Dicas de Farmacêutica | Vacinar já não devia ser uma dúvida!

Se vacinar ainda é uma dúvida, algo está mal nas mensagens que têm sido passadas ao longo dos anos sobre este tema. Na grande maioria dos assuntos, sobretudo em termos de saúde, a desinformação é a principal responsável pela propagação do medo. Vamos mais uma vez esclarecer o que é e para que serve a vacinação, de modo a tentar que as pessoas nem sequer questionem este bem, em prol da saúde no mundo.

 

Dicas de Farmacêutica | Vacinar já não devia ser uma dúvida!

 

Vacina é um tipo de substância (vírus ou bactéria) que é introduzida no corpo de uma pessoa ou de um animal, de forma a criar imunidade a uma determinada doença. A imunidade criada através da vacina baseia-se na capacidade de reação do organismo aos agentes infecciosos ao produzir anticorpos que combatem esses agentes.

 

Quando uma pessoa ou animal são vacinados contra uma determinada doença, passam a ter imunidade em relação a essa doença. Mesmo que esta proteção (imunidade) não seja total, quem está vacinado tem sempre uma maior capacidade de resistência às respetivas doenças, com sintomas mais ligeiros e menos graves.

 

As vacinas têm uma função preventiva, normalmente são administradas a indivíduos saudáveis e os esquemas de vacinação começam logo na infância, de forma a que a proteção imunitária ocorra o mais cedo possível.

 

É de extrema importância que o Programa Nacional de Vacinação (PNV) seja cumprido e, felizmente, o nosso país tem sido um exemplo neste campo. Doenças como a difteria, a poliomielite, o sarampo ou a tosse convulsa já quase não fazem parte do nosso vocabulário devido à eficácia da vacinação. A principal função da vacinação é prevenir o aparecimento de doenças, muitas delas fatais.

 

Dicas de Farmacêutica | Vacinar já não devia ser uma dúvida!

 

Uma elevada cobertura vacinal traz benefícios pessoais mas também para toda a comunidade, evitando que algumas doenças se espalhem. A chamada imunidade de grupo é a que nos protege e aquela que nos transmite segurança.

 

Muito importante também é a erradicação de determinadas doenças devido à vacinação, isto é, o desaparecimento de uma dada doença numa dada região.

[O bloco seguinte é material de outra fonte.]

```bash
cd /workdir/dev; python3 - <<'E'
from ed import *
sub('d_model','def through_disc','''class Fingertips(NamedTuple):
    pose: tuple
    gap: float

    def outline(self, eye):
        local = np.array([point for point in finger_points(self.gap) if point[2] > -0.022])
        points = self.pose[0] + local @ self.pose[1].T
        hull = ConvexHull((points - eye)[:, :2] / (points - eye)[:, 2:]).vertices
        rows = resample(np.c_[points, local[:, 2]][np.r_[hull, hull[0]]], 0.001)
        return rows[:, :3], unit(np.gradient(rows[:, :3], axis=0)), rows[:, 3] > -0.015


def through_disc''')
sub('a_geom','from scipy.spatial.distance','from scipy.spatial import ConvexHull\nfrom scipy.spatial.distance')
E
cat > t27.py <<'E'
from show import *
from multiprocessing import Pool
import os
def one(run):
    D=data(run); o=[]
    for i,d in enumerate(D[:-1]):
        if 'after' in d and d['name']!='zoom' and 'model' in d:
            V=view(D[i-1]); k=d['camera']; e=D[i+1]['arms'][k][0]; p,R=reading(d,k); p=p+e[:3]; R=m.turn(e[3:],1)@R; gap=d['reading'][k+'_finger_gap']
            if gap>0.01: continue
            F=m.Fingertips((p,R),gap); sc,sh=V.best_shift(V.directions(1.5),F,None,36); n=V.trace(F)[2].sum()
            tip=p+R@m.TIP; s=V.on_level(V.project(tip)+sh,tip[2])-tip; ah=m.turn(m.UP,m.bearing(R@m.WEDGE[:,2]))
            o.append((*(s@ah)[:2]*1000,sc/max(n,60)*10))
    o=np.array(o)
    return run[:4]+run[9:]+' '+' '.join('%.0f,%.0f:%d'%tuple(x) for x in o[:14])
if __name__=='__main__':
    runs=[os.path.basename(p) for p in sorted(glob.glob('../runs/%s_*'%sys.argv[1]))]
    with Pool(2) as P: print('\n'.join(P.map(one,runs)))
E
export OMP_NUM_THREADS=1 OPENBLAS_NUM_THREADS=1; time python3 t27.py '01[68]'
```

Nisto, Portugal também é um bom exemplo. Foram oficialmente erradicadas de Portugal várias doenças: malária, varíola, poliomielite, difteria, raiva humana e, mais recentemente, a rubéola e o sarampo.

 

Como ouvi o pediatra Mário Cordeiro dizer sobre estes resultados, "nada podia ser mais explícito que vale a pena vacinar. Conseguimos controlar e erradicar estas doenças. É bom que não se esqueçam que há cerca de 20 anos Portugal teve um surto de sarampo em que morreram perto de 50 crianças. A memória não pode ser curta para não repetirmos o mesmo erro. Se não vacinarmos podemos voltar a ter o vírus. São as doenças que matam, não as vacinas. Estas são a melhor prevenção."

 

Convém não esquecer que enquanto o vírus ou bactéria circular no mundo, é necessário continuar a vacinar.

 

O Programa Nacional de Vacinação contempla as seguintes vacinas:

 

Dicas de Farmacêutica | Vacinar já não devia ser uma dúvida!

 

Dicas de Farmacêutica | Vacinar já não devia ser uma dúvida!

 

Atenção aos adultos! A vacina do tétano cai muitas vezes no esquecimento, mas deveria ser cumprido o plano. Aconselho uma consulta ao boletim de vacinas ou uma deslocação ao centro de saúde para verificar se a vacina está em dia!

 

Além da vacina do tétano, convém também lembrar a importância da vacina contra o HPV (Vírus do Papiloma Humano), que agora já faz parte do Plano Nacional de Vacinação mas apenas para raparigas. O HPV é uma das principais causas de cancro tanto em mulheres como em homens (já que para além do cancro do colo do útero, pode também causar outros cancros anogenitais, como os da vulva, vagina e ânus, e cancros da cabeça/pescoço), por isso deveria também ser dada aos rapazes.

 

Também são de extrema importância as vacinas da gripe, aconselhadas a determinados grupos (pessoas com mais de 65 anos, doentes crónicos e imunodeprimidos, grávidas e profissionais de saúde) e que devem ser feitas anualmente.

 

Além de todas estas vacinas, quando viajamos para determinados países (por exemplo, África, Ásia, América do Sul) devemos ir à consulta do viajante e levarmos as vacinas aconselhadas, sem hesitações e sem receios.

 

A opção de vacinar ou não vacinar não pode assentar em suposições e está longe de ser uma decisão individual, já que o indivíduo não vive sozinho, não é independente da comunidade. Vacinar deve ser uma obrigatoriedade, não uma opção!

 

Em resumo, os benefícios da imunização estão amplamente comprovados. A vacinação é responsável por erradicar por completo diversas doenças e por impedir anualmente milhões de mortes em todo o mundo. Vacinar já não devia ser uma dúvida! As vacinas não matam, mas as doenças podem matar!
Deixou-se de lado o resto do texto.